After explaining all this to my boyfriend, he, as perceptive as he is, said, "Is this why you always want people to come over to your house? Because you grew up seeing that with your brother and his friends?"

I was silent for a moment. It was true. Back in Bulacao, I always tried to invite friends to come over. When we transferred to Lahug, I always presented to hang out at my place after a night of dinner or drinking with my friends. I never related it to seeing my brother's friends a lot growing up, though, because I had long accepted that my brother, as a known "cool kid," would always have the livelier social life than me.

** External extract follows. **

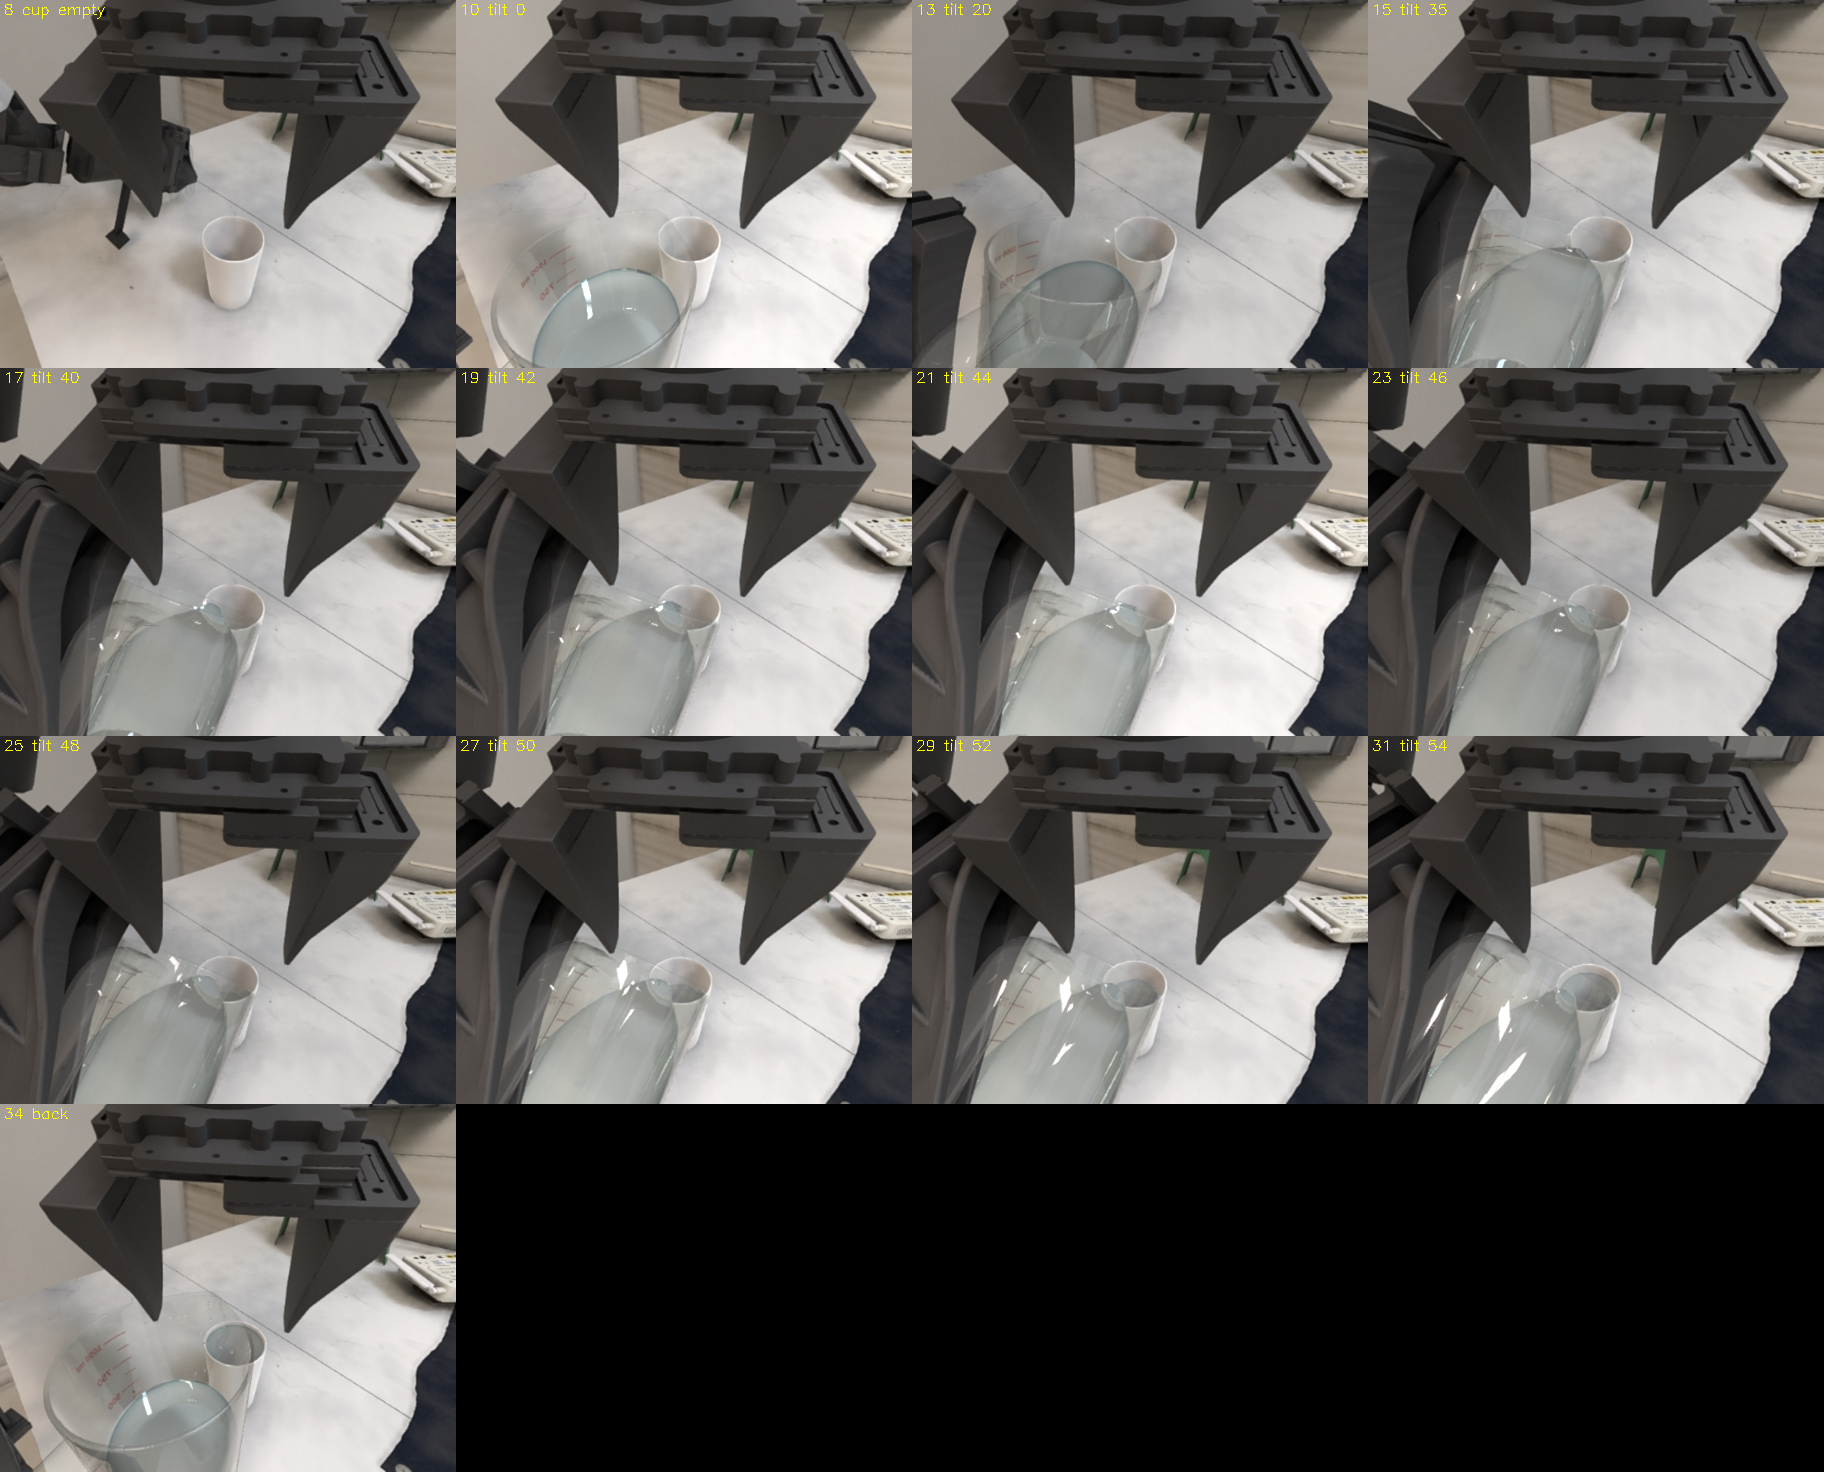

That night, I had come from intense emotional turmoil stemming from a round of arguments with my parents after news broke of the 5 activists—people I know personally and can therefore attest to not being terrorists, criminals, nor armedgetting arrested so I was being pensive and somewhat melancholic when I replied to my boyfriend with "Is it obvious how lonely I am?"

 


"Noooo, don't say that," he said before hugging me. Well, hugging into me as he basically ground himself into my shoulder.

I hadn't thought about being lonely in a long time.

I grew up convincing myself that I wasn't lonely, as lonely was a feeling. I preferred to anchor how I viewed myself on objective data: I was just alone, but I wasn't lonely. So I never used the word 'lonely' to describe myself. I mean, I had friends and I understood they had lives of their own (in elementary school, this meant they were picked up earlier than me) so I didn't mind then if I ended up alone after a school day. You could say that I got used to it. 

I also did things alone. I still do things alone. I work better as a one-woman team. That makes it sound like I'm bad in a group, but up until 2018, I never learned how to properly delegate workload without slight micromanaging. I don't know how no one has cut off my head for that. I learned how to do most things so I would never feel the need to rely on other people and I suppose that's the irony, because I keep getting elected in leadership positions in organizations that need me to rely on other people.

In hindsight, being in leadership positions made people talk to me. I had always looked intimidating to people. Throughout elementary and high school, I was told I had a 'resting bitch face' so people were always scared by me and they didn't mince words telling me this, which I appreciated. And again, weird, because as soon as I entered college, people would tell me I had a baby face and that I was 'so cute.'

Now I wonder what my life would have been like if I didn't have leadership positions, if people didn't see me as a responsible person or groupmate. Would people have talked to me? Would they have made friends with me?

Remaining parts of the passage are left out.